Joyce Maynard, L’Homme
de la montagne, traduit de
l’anglais (USA) par Françoise Adelstain, éd. Philippe Rey, 21 août 2014, 320
pages et éditions 10/18, septembre 2015.
1979. Un serial killer
sévit dans les parages du mont Tamalpais, près de San Francisco. Il tue et
viole des jeunes filles, puis emporte un trophée. C’est lui, « l’homme de
la montagne », le tueur. Il joue le rôle de l’ogre invisible. Son caractère,
son mode de vie, n’ont aucune importance dans le roman. On songe à une réplique
du très beau film de Pat O’Connor The
January man : Kevin Kline, qui incarne le détective, déclare, une fois
l’affaire bouclée, que le meurtrier n’est personne, entendant par là que le
sujet du film repose sur autre chose que la personnalité d’un tueur de femmes.

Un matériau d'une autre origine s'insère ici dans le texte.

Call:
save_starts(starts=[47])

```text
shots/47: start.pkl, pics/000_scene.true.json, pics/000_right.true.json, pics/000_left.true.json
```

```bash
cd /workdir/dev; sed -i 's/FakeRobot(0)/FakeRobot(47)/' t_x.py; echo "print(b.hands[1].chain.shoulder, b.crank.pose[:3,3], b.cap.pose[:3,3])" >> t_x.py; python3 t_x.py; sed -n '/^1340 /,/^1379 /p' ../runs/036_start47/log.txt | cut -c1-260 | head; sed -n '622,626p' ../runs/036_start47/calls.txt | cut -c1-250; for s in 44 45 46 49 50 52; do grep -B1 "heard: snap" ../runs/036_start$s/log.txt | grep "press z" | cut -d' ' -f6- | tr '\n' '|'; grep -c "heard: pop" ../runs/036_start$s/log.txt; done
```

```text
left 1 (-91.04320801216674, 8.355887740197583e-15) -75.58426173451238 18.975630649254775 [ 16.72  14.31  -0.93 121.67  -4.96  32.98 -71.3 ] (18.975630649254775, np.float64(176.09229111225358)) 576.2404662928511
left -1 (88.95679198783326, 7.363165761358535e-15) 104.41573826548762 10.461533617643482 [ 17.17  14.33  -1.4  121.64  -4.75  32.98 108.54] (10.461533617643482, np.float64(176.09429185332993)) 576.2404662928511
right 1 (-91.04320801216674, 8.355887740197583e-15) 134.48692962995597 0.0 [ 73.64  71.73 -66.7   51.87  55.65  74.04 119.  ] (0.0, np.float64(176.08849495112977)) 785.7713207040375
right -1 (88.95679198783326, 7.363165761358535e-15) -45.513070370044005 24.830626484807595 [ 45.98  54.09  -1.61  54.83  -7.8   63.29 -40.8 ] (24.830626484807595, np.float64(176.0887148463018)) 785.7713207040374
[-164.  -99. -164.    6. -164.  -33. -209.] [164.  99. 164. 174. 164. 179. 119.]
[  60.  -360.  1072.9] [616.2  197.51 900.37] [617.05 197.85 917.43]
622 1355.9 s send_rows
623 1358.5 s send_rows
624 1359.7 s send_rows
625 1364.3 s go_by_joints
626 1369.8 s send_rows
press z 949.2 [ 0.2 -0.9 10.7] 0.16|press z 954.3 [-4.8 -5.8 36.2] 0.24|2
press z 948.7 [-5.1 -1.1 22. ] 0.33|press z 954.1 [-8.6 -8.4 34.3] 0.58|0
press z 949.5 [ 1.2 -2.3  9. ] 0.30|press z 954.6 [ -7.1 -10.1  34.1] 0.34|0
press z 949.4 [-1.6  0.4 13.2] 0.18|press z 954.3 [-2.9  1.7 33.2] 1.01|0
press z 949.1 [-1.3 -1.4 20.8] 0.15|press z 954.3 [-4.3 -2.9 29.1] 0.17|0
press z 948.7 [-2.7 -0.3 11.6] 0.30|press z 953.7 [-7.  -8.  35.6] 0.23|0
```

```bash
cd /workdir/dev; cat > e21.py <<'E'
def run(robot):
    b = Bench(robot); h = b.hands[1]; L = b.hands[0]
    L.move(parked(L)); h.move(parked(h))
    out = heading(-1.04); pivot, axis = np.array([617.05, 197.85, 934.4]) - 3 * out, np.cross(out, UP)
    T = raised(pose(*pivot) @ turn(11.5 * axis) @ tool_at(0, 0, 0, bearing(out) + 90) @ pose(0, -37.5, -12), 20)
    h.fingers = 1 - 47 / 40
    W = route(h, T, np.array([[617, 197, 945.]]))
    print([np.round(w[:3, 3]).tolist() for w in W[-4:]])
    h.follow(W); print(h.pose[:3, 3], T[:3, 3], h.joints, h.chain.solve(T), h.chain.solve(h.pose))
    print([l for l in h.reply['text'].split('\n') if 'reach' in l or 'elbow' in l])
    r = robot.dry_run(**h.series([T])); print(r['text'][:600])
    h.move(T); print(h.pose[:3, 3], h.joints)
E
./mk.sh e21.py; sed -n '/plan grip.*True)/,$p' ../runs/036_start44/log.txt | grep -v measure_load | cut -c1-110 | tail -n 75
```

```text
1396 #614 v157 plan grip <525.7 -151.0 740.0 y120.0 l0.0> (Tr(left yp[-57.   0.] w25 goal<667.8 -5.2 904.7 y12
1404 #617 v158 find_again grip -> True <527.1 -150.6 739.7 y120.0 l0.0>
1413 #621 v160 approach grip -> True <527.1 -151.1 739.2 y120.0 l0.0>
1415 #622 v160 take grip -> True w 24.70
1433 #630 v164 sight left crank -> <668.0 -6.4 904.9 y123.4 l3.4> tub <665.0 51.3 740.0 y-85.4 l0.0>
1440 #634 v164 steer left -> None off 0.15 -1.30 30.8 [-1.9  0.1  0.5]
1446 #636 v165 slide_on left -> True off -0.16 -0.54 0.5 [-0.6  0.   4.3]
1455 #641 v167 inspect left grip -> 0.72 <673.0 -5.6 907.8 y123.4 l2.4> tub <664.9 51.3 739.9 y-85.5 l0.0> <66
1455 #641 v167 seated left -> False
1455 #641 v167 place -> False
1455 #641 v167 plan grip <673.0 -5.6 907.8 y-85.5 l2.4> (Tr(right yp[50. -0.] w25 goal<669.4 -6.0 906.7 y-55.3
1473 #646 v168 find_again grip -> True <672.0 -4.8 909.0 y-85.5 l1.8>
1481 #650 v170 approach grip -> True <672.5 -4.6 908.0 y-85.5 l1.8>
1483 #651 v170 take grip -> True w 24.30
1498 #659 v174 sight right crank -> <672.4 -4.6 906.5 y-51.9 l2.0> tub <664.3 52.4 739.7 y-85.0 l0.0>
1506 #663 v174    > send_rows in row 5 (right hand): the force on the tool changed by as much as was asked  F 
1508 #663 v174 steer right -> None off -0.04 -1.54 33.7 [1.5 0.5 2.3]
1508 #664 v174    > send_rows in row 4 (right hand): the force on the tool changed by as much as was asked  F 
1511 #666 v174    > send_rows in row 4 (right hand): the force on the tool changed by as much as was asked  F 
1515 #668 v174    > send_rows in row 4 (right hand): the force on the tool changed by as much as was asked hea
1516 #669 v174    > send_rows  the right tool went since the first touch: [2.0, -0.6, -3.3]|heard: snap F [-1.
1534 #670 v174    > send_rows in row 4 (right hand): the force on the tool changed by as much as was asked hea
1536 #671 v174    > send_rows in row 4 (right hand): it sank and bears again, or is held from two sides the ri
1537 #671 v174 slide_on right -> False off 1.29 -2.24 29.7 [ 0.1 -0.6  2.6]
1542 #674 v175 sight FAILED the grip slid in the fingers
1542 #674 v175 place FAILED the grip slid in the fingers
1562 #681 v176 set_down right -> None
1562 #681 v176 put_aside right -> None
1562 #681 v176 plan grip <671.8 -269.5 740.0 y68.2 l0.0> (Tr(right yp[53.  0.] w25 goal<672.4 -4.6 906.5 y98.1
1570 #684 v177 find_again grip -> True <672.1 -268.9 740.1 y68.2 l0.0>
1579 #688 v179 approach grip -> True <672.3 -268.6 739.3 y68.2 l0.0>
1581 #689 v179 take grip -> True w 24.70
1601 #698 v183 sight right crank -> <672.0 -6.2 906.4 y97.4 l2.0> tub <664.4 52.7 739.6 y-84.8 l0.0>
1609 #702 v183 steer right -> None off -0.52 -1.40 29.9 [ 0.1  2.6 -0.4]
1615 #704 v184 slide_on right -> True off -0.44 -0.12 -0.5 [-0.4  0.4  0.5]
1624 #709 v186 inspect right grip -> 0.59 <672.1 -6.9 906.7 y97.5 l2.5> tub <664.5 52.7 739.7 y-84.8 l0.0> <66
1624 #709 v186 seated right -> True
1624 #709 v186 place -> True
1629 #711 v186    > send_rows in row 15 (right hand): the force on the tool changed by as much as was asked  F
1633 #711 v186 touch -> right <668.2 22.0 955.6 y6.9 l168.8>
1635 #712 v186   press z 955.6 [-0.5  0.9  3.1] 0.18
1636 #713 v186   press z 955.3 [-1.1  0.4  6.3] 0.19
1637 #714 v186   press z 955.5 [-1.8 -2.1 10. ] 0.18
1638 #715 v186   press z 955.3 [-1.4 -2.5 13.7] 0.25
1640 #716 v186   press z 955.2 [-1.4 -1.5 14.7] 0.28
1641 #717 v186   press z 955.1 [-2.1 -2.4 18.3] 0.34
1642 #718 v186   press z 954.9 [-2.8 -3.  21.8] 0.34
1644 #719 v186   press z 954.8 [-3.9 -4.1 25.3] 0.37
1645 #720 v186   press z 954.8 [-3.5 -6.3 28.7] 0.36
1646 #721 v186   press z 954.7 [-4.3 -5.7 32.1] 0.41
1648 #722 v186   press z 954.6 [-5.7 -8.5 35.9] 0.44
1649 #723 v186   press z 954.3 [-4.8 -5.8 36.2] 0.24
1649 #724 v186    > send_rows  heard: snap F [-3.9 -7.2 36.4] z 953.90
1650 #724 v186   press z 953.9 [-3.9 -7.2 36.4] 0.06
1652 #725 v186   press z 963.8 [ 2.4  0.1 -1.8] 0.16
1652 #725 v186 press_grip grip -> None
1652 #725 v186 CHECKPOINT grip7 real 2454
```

Dans L’Homme de la montagne, Joyce
Maynard ne nous plonge dans l’enquête que par allusions. Le dossier est confié
au policier Toriccelli, divorcé, père de deux filles, Rachel et Patty. Rachel
aime inventer des histoires, et Patty a deux passions : les chiens et le
basket. Ce sont elles, les héroïnes.
Rachel raconte les années
d’enfance au pied de la montagne, la vie calme dans une bourgade proche de la
grande ville. Elle raconte surtout une vie de famille déglinguée, mère
dépressive, père parti vivre une histoire d’amour avec une autre femme, enfants
livrées plus ou moins à elles-mêmes – jamais de repas à heures fixes, désintérêt
des parents pour les résultats scolaires, soirées passées à regarder les
feuilletons télévisés dans les jardins des voisins, à travers les vitres. Mais
une vie pleine, constructive, libre et émancipatrice, reconnaît Rachel trente
ans plus tard. Le père est médiatisé par l’enquête sur le tueur qui lui a été
confiée, c’est un bel homme genre tombeur italien hollywoodien, et ses filles
sont en admiration. Rachel voit changer son statut de collégienne : elle
était invisible, elle devient « populaire » grâce à lui. Ses copines
veulent tout savoir de l’enquête, alors Rachel invente des détails, des
indices. Joyce Maynard excelle dans l’art de décrire la sortie de l’enfance et
l’entrée dans l’adolescence. Les petits gestes des filles, leurs occupations –
se vernir les ongles des pieds en regardant la télévision, ou en écoutant vingt
fois la même chanson. Elle excelle aussi dans l’analyse des rapports entre les
deux sœurs, la sportive timide et l’écrivain en devenir. L’Homme de la montagne est
une ode aux filles de treize ans, à leurs angoisses et passions, aux dangers
qu’elles courent. Treize ans, c’est ce passage brusque et ténu à la fois de
l’enfance à la féminité. Le premier baiser, les premiers pelotages, le sexe
possible, le sang à maîtriser et à cacher, et les pouvoirs de divination que
l’on croyait posséder et qui s’envolent, ou auxquels on ne croit plus. Dans la
scène inaugurale, magnifique, les deux sœurs jouent à la mort, et simulent la
tache de sang d’une éventuelle agression par un pull : « Je possédais
un sweat-shirt rouge, le modèle avec fermeture Éclair sur le devant, capuche et
poches-réserves à chewing-gum. Je l’ai étalé sur un carré d’herbe en pente,
derrière notre maison, les manches étirées de chaque côté, on aurait dit une
personne passée sous un camion, de façon à exposer le plus de rouge possible,
genre mare de sang ».
Le nombre des victimes du serial killer n’en finit pas de croître,
l’enquête est au point mort, et le père de Rachel et Patty n’est plus un héros
médiatique. La dégradation de l’image paternelle est un crève-cœur. Le roman
bifurque, dans son dernier tiers, vers une mise en abyme très réussie. Rachel,
adolescente, avait élaboré un stratagème pour piéger le tueur. Stratagème
d’enfant, puéril et dangereux. Adulte, elle poursuit toujours son but :
faire arrêter le monstre. Elle est devenue romancière, et l’arme est un livre.
On n’en dira pas plus.
L’Homme de la montagne
est un roman terriblement sensible et terriblement adroit. Joyce Maynard revisite
le motif rebattu du serial killer et
nous offre un concentré de vive nostalgie, d’amour fraternel et filial.